In this post we will solve LeetCode 111. Minimum Depth of Binary Tree problem using Java and the VSCode IDE on a Windows computer. Not that it matters, but I am using Windows 11.
Given a binary tree, find its minimum depth. The minimum depth is the number of nodes along the shortest path from the root node down to the nearest leaf node. Note: A leaf is a node with no children. Constraints: o The number of nodes in the tree is in the range [0, 10^5]. o -1000 <= Node.val <= 1000 Related Topics: o Tree * Depth-First Search * Breadth-First Search o Binary Tree
We are given the root of a binary tree and are asked to find the minimum depth of the tree. A couple years ago we solved in this post Maximum Depth of a Binary Tree.
The definition of minimum depth is provided in the requirements for the problem at hand.

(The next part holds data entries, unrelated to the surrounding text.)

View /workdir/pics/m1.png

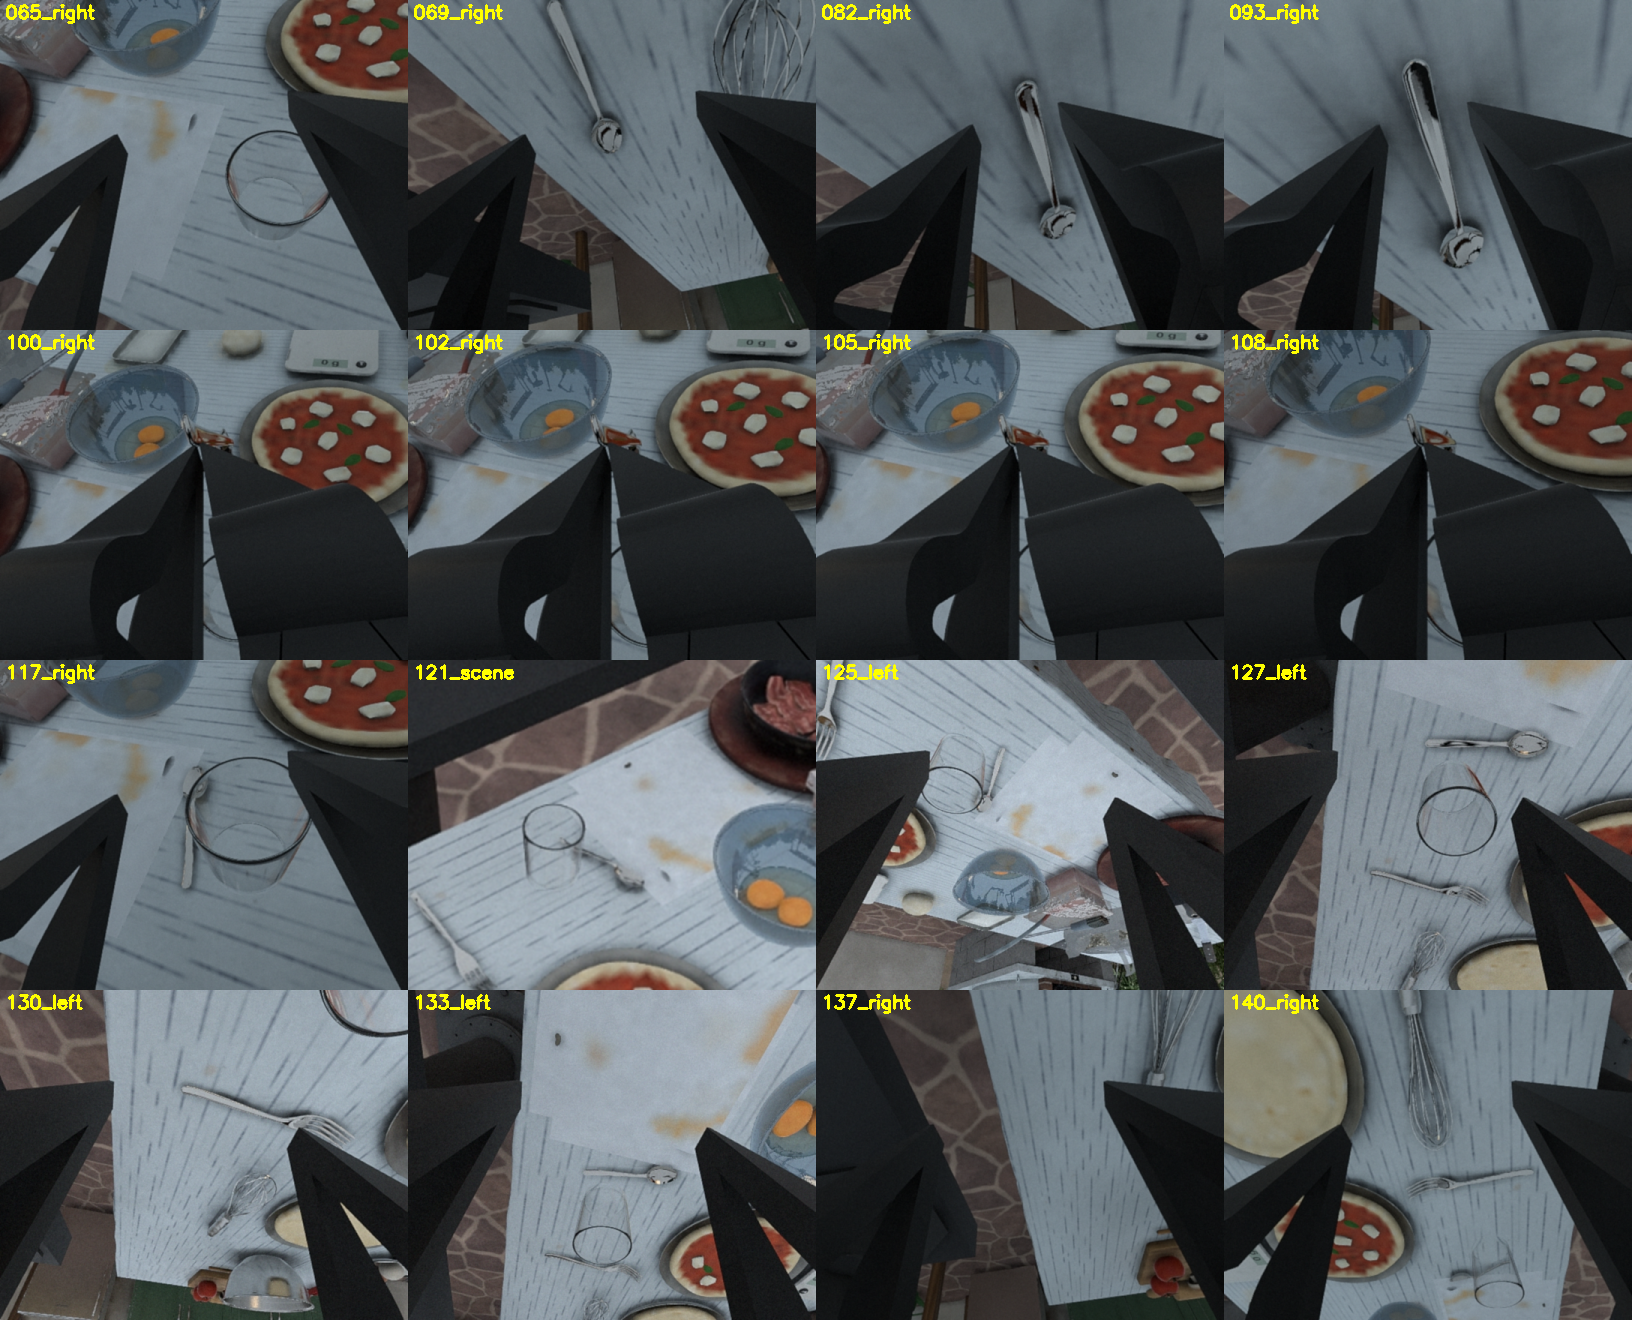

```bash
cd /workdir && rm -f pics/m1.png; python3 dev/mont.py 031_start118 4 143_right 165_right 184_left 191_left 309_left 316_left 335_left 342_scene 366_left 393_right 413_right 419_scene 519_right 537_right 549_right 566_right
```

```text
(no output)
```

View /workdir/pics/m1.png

What called my attention to the problem was a comment that I read regarding the Minimum Depth of Binary Tree. It gave the impression that LeetCode had an issue with the solution on their site. It turned out that the author was calling attention to a YouTube video.
My approach was to read the problem at LeetCode, solve it and then watch the video to find out what the problem was about. I guess I fell for it. There was no problem.
/**
* Definition for a binary tree node.
* public class TreeNode {
* int val;
* TreeNode left;
* TreeNode right;
* TreeNode() {}
* TreeNode(int val) { this.val = val; }
* TreeNode(int val, TreeNode left, TreeNode right) {
* this.val = val;
* this.left = left;
* this.right = right;
* }
* }
*/
class Solution {
public int minDepth(TreeNode root) {
}
}
Since we are going to solve the problem in Java, we need to use the signature for the function of interest. We are just given the root of a binary tree and we need to return the minimum depth.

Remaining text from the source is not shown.